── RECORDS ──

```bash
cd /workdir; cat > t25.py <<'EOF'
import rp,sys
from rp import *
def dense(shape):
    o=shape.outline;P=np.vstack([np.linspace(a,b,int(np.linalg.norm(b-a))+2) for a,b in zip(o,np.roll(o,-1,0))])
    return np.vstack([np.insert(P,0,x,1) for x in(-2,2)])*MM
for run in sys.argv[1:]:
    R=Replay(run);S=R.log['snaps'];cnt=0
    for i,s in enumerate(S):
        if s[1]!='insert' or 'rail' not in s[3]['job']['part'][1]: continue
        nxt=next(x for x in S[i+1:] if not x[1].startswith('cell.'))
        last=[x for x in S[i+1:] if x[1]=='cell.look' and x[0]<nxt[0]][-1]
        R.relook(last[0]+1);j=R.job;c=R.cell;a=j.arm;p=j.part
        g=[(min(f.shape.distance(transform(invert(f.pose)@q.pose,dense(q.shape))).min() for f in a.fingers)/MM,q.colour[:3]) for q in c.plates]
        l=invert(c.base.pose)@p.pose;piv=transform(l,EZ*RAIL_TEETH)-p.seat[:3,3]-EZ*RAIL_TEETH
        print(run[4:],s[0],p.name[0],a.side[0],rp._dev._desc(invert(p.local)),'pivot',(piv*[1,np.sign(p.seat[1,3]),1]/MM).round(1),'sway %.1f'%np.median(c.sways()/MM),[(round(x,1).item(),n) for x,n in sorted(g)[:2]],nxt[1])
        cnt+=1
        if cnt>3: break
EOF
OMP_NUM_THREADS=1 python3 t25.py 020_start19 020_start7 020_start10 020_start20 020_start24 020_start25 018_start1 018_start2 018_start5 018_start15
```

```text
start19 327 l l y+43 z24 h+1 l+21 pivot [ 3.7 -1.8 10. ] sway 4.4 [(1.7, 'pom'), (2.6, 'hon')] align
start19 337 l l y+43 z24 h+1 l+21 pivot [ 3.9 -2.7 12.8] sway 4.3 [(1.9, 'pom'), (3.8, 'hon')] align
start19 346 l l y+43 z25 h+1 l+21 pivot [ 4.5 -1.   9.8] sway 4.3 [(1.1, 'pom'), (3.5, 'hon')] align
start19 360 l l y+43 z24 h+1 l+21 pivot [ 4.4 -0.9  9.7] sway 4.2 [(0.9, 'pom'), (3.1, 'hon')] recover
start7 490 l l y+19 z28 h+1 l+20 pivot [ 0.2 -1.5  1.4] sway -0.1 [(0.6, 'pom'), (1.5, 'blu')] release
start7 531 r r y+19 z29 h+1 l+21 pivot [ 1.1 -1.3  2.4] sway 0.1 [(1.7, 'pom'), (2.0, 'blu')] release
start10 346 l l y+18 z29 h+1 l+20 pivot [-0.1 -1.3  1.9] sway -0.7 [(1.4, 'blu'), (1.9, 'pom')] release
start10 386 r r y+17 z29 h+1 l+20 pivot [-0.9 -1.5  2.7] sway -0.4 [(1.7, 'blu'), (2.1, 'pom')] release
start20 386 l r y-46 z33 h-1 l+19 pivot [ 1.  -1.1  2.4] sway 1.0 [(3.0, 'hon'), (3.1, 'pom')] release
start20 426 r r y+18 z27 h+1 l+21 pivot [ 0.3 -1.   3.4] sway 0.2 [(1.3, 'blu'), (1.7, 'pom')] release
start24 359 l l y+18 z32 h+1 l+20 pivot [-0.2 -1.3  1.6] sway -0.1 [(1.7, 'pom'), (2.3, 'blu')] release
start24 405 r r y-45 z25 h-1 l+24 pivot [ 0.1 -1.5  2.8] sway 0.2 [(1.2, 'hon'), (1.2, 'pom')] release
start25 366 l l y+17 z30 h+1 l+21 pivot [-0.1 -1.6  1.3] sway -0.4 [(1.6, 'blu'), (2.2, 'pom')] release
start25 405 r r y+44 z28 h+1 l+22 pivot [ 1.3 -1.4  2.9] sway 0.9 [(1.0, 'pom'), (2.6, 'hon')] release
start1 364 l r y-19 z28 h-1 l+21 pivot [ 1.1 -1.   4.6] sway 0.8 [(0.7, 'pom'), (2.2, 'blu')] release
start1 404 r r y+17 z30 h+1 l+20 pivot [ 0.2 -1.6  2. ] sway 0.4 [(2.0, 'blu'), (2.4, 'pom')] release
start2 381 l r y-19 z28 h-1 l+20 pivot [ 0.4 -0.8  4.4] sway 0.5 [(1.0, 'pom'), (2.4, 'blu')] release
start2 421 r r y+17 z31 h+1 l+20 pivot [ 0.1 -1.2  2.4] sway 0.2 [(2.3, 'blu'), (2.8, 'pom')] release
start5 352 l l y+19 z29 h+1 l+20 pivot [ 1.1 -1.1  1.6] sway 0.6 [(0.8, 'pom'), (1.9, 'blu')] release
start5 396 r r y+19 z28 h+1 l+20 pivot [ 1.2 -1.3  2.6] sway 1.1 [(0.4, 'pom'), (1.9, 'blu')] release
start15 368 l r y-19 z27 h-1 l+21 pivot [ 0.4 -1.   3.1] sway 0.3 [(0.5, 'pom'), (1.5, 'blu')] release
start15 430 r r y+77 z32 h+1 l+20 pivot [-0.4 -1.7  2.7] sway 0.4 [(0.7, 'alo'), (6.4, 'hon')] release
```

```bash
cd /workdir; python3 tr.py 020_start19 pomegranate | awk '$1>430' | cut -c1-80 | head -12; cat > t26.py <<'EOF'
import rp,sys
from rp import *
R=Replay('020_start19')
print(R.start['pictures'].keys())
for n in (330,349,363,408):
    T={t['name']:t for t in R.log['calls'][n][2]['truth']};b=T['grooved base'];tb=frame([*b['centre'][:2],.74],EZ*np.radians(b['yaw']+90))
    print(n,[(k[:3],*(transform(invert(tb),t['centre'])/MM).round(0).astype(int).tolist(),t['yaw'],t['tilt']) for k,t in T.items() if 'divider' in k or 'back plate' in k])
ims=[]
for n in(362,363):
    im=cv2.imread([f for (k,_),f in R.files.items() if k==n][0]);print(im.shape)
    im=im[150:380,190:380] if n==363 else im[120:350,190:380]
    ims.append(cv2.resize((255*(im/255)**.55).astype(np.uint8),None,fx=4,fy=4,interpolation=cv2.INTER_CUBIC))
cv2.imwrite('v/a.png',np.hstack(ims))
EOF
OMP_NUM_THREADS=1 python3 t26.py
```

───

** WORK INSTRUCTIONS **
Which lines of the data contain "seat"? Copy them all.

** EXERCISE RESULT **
        l=invert(c.base.pose)@p.pose;piv=transform(l,EZ*RAIL_TEETH)-p.seat[:3,3]-EZ*RAIL_TEETH
        print(run[4:],s[0],p.name[0],a.side[0],rp._dev._desc(invert(p.local)),'pivot',(piv*[1,np.sign(p.seat[1,3]),1]/MM).round(1),'sway %.1f'%np.median(c.sways()/MM),[(round(x,1).item(),n) for x,n in sorted(g)[:2]],nxt[1])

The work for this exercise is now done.